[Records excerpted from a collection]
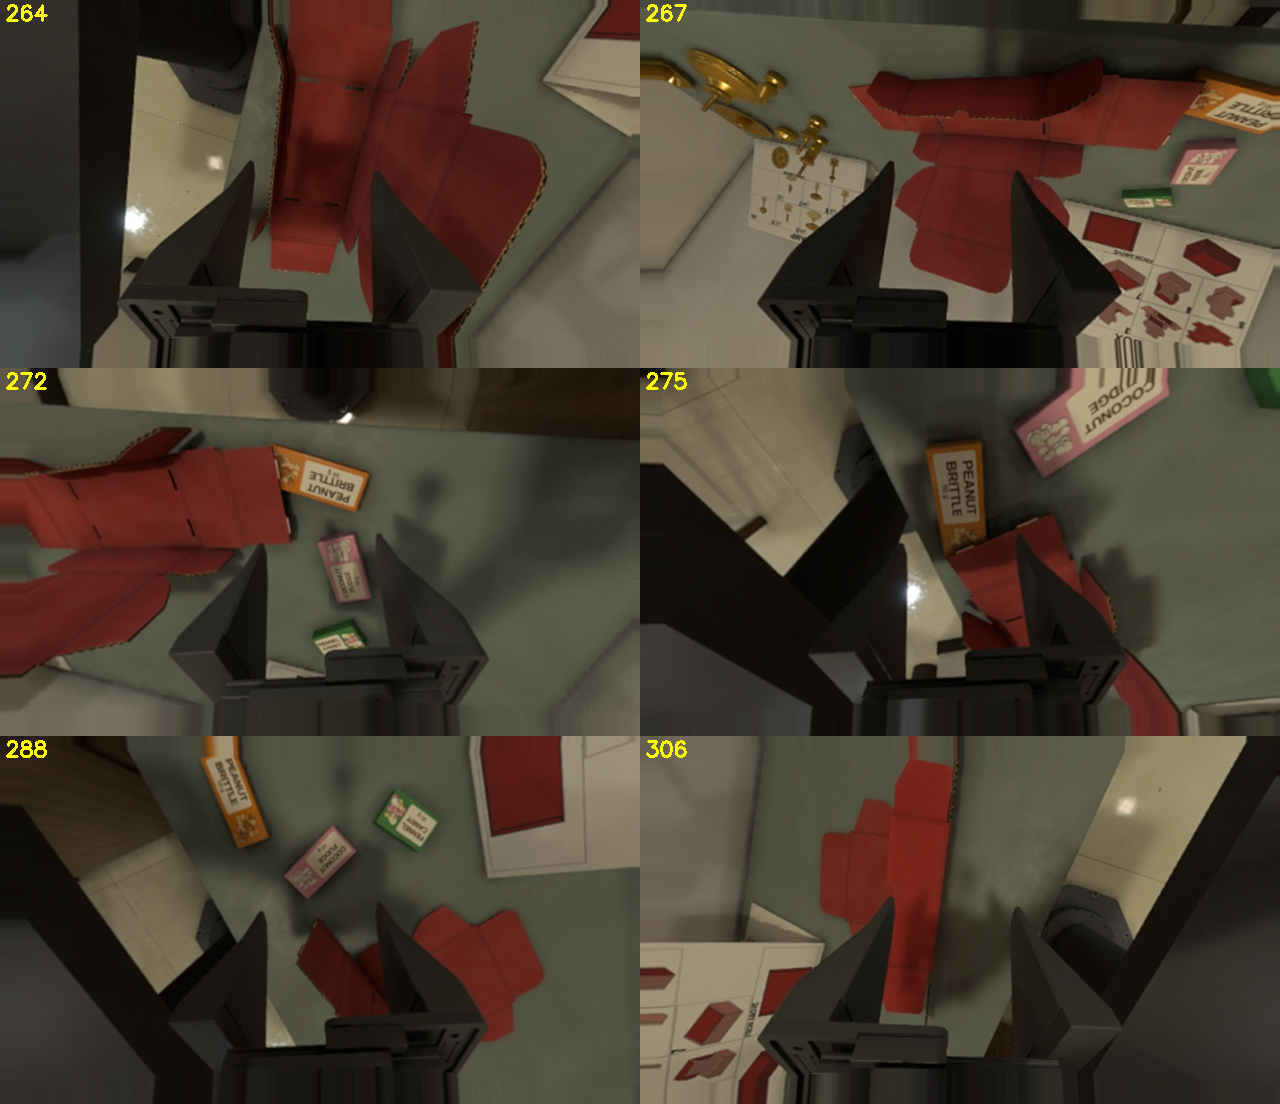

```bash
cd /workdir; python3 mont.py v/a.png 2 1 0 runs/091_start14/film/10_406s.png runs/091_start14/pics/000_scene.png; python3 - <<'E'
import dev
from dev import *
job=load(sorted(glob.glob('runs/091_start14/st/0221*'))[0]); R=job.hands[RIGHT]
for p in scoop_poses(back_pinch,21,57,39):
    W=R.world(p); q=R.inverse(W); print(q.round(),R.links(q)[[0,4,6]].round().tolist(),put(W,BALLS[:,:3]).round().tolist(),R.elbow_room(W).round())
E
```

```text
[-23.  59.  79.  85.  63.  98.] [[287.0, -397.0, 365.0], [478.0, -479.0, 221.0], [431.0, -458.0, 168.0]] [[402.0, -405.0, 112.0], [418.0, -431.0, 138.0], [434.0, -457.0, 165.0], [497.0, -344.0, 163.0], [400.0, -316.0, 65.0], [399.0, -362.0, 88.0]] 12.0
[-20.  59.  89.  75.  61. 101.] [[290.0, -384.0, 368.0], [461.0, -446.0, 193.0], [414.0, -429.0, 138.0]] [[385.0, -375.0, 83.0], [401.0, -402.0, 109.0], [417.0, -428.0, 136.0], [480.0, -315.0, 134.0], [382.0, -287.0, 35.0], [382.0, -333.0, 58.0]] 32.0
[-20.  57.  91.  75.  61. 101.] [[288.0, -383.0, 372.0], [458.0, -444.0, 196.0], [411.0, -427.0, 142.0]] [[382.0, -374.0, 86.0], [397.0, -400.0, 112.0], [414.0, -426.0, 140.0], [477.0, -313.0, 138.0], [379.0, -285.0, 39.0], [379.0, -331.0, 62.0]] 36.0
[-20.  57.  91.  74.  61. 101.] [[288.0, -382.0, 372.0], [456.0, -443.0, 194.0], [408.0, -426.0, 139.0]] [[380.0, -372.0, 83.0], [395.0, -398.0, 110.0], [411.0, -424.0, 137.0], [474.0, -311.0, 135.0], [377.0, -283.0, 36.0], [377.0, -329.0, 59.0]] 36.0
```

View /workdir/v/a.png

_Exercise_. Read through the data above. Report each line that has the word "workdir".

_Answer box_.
cd /workdir; python3 mont.py v/a.png 2 1 0 runs/091_start14/film/10_406s.png runs/091_start14/pics/000_scene.png; python3 - <<'E'
View /workdir/v/a.png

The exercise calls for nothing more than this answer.